The awful solemnity of it. The sacredness. Unbearable without prayer and worship. I mean unbearable if you really put everything aside and see what is happening! Many, no doubt, are vaguely aware that it is dawn, but they are protected from the solemnity of it by the neutralising worship of their own society, their own world, in which the sun no longer rises and sets.'
Poetry in prose -- this passage, from the section on The Pivotal Years, reflects a searching nearing a conclusion, but still far from grasping, and far from complete. It also reflects the need for sharing, the drive toward caring, the simplest of things in the world, available to all, free of charge -- and most will never take possession.
God is calling in the sunrise. Merton recognises the call. He wants to deliver this sunrise in a package to the world. But he cannot. This is Merton's endless frustration, and the drive to do more, while yet being, as he would say himself, selfish in wanting to grasp it for himself, too. His time in the Hermitage, a time during which he was removed even from the company of fellow monks -- reflects this duality of vocation in Merton. He recognises that in some ways, it is an escape, but other ways, a fulfillment.
Even late in his life, after he was called away from his solitude at the Hermitage, because the world needed him, he was still humble and seeking. After nearly three decades of monastic practice and reflection on the level that Merton had done, one would expect a certain 'expertise' to have permeated his thinking. And yet, he would write:
'I have to change the superficial ideas and judgments I have made about the contemplative religious life, the contemplative orders. They were silly and arbitrary and without faith.'
This, on the basis of one retreat in December of 1967, with laypersons and clerics and monastics outside his Trappist order -- this is his conclusion, his resolute determination to not be boxed in, even by his own thinking. The true search can lead anywhere, even to the conclusion that one has been wrong all along.
And yet, Merton was not wrong. There was value in each of his spiritual discoveries as he discovered them. They still resonate for all of us today.

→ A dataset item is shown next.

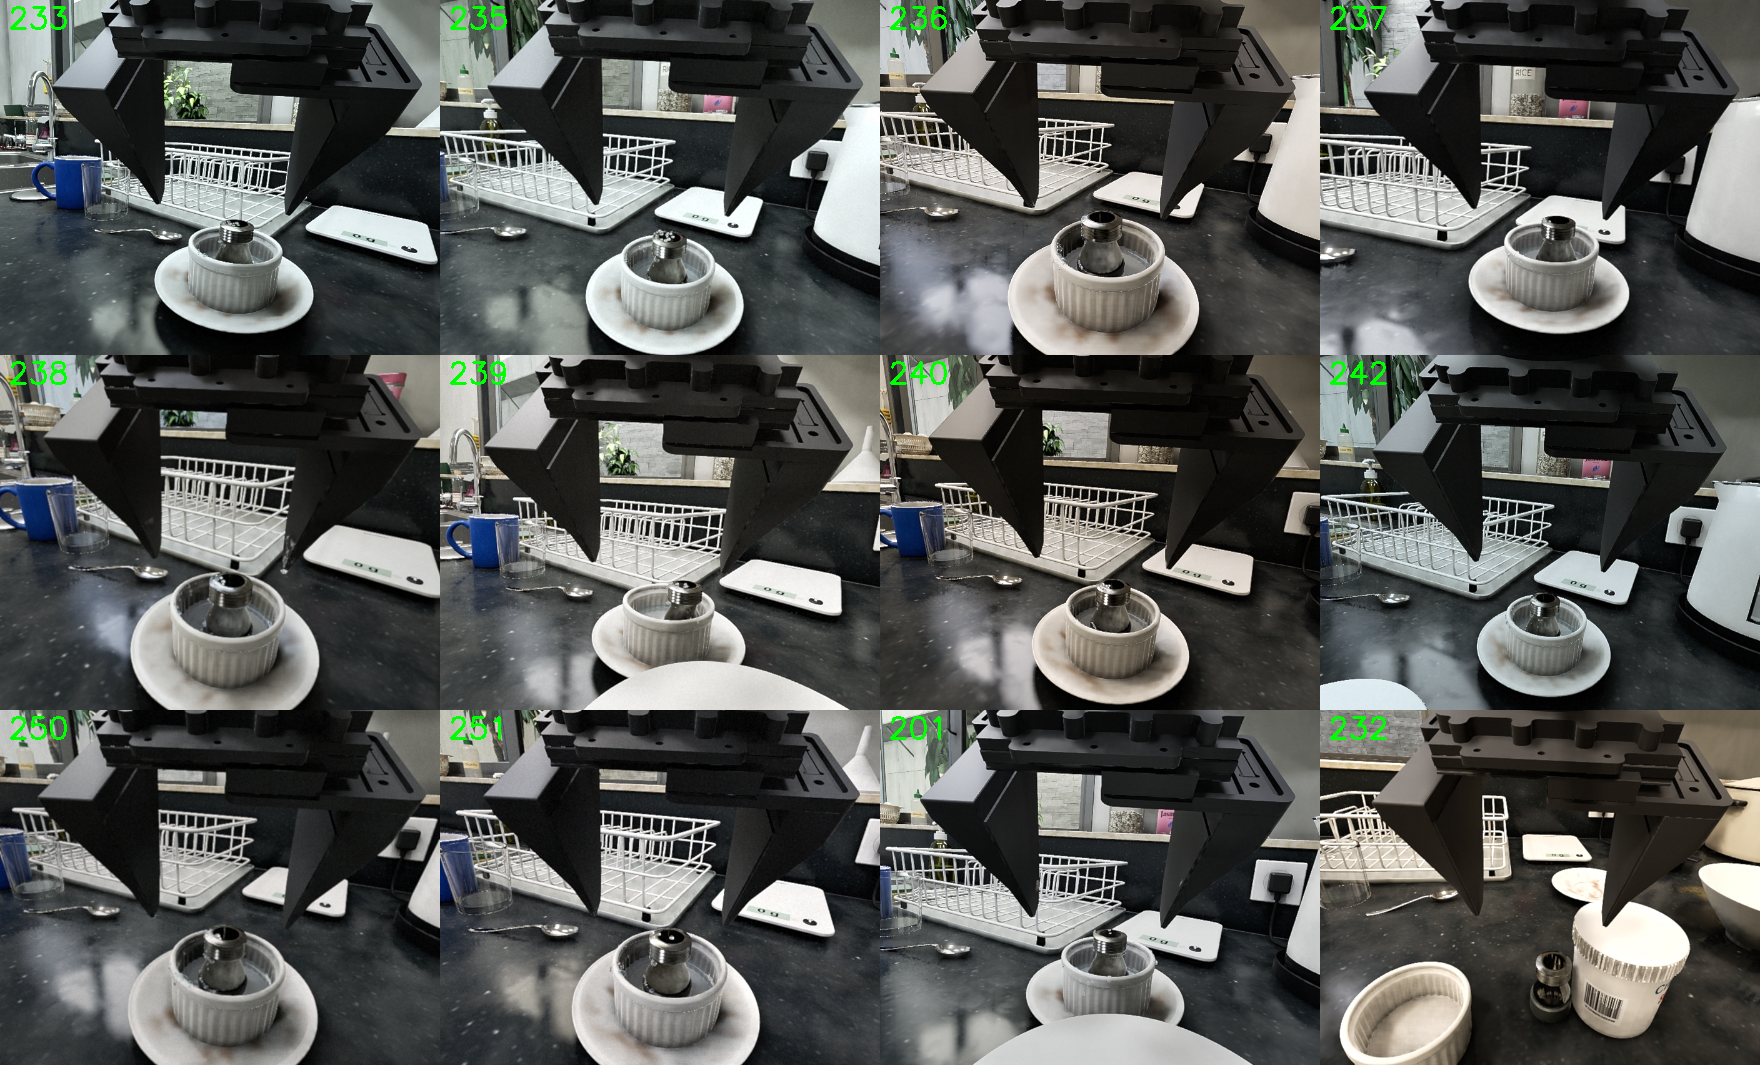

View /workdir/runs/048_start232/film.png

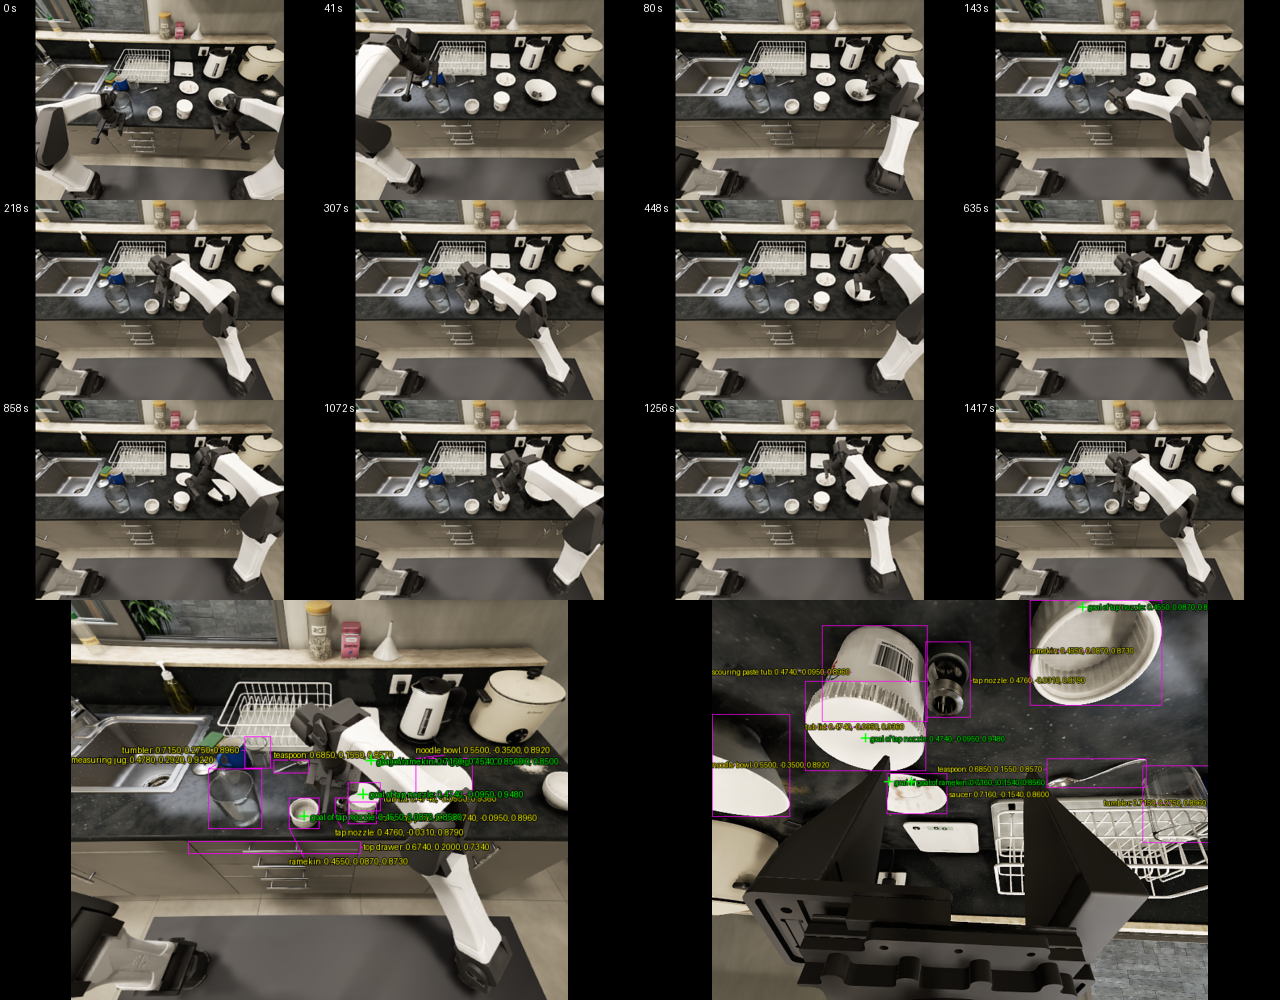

'Since Hayden Carruth's reprimand I have had more esteem for the crows around here, and I find, in fact, that we seem to get on much more peacefully. Two sat high in an oak beyond my gate as I walked on the brow of the hill at sunrise saying the Little Hours. They listened without protest to my singing of the antiphons. We are part of a menage, a liturgy, a fellowship of sorts.'
Near the end of his life, Merton was becoming more and more one with all around him, with all of God's creation, with nature, with people, with friends and strangers. And yet, he missed his privacy, his time for personal reflection and solitude.
'Everyone now knows where the hermitage is, and in May I am going to the convent of the Redwoods in California. Once I start traveling around, what hope will there be?'
Merton had premonitions that 1968 was a year 'that things are finally and inexorably spelling themselves out', prophetic indeed, for in the same year the world lost Dr. Martin Luther King, Jr. and Robert Kennedy, and Brother Thomas Merton. He never was able to reclaim the solitude, pouring himself out for his friends ('what greater love hath anyone...'), who he counted as the entire world.
May Brother Thomas' journey enlighten your own.